Франкфуртер Цайтунг, 24.05.1924
Присягаю Берлинскому треугольнику[8]
Присягаю Берлинскому железнодорожному треугольнику. Это символ и первоисток жизнедвижущей энергии, провозвестье фантастического всемогущества грядущих времен.
Это средоточие. Это исток и устье всех обитающих окрест витальных сил – точно так же, как сердце являет собой исход и цель кровообращения. А здесь перед нами как бы сердце того мира, чью жизнь составляют обороты приводных ремней, ход и бой часов, жутковатый рывок поршня и вой сирены.

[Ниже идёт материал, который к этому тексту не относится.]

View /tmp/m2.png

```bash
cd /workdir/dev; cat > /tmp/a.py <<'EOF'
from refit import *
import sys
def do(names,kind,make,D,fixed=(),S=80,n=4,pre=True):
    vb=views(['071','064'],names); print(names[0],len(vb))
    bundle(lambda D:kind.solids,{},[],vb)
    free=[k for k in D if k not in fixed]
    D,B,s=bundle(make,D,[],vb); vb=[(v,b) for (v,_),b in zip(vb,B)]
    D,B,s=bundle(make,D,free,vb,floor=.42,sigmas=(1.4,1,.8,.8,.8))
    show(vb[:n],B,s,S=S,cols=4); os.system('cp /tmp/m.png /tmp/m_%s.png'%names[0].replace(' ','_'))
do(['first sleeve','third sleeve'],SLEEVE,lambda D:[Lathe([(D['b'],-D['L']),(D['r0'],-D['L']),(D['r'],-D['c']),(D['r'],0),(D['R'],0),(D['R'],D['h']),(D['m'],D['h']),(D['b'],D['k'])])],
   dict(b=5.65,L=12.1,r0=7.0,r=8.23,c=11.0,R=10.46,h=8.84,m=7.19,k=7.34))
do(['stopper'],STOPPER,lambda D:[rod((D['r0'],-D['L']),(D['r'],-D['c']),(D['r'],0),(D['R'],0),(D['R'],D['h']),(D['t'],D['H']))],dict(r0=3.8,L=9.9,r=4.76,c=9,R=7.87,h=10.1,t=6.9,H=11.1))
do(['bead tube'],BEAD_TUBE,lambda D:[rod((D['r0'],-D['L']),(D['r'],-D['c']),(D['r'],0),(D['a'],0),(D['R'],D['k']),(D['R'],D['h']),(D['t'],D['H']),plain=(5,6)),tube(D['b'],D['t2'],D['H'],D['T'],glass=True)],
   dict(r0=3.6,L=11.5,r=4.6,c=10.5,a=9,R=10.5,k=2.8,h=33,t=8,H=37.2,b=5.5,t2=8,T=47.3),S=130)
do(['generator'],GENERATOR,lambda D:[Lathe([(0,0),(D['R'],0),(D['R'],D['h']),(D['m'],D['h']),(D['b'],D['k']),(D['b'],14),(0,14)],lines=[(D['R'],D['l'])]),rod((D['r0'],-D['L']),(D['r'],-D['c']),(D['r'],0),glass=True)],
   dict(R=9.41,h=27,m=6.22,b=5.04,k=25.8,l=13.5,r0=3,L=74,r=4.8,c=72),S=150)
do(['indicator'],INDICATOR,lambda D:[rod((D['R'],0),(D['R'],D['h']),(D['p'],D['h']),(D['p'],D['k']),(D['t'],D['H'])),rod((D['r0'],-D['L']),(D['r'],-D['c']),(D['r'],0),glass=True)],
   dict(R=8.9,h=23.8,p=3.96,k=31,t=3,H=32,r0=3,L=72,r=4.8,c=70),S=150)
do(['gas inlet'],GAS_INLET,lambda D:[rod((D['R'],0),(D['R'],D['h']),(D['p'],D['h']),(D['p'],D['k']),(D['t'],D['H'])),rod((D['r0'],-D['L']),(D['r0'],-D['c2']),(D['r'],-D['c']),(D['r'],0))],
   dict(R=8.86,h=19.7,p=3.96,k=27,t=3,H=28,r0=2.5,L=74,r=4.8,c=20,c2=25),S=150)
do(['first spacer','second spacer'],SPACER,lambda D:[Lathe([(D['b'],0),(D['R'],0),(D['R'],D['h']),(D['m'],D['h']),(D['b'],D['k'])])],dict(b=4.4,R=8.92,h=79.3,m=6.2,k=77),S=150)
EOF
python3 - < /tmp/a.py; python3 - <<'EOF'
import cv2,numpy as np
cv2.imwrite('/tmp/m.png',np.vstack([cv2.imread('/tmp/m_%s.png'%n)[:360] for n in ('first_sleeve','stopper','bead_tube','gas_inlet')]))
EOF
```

Именно так и должно выглядеть сердце земли, вращайся она вокруг своей оси в тысячу раз быстрее, чем мы полагаем это ощущать по привычной смене дня и ночи; сердце, чье непрестанное, бессмертное биение лишь кажется безумием, но есть результат математического предвидения; чей неистовый ритм внушает всем любителям сентиментально оглядываться в прошлое суеверный ужас перед грядущим истреблением всех духовных сил и крахом целительного душевного равновесия, но на самом деле творит живительное тепло и благодать неизбывного движения.
В треугольниках, а вернее, в многоугольниках сходящихся и расходящихся рельс сливаются и разбегаются в стороны сталью поблескивающие жилы, черпая здесь ток, набираясь энергии для дальних маршрутов по мировым просторам: это жилистые треугольники, жилистые многоугольники, полигоны на перекрестьях жизненных путей – им, могучим и неисповедимым, я присягаю!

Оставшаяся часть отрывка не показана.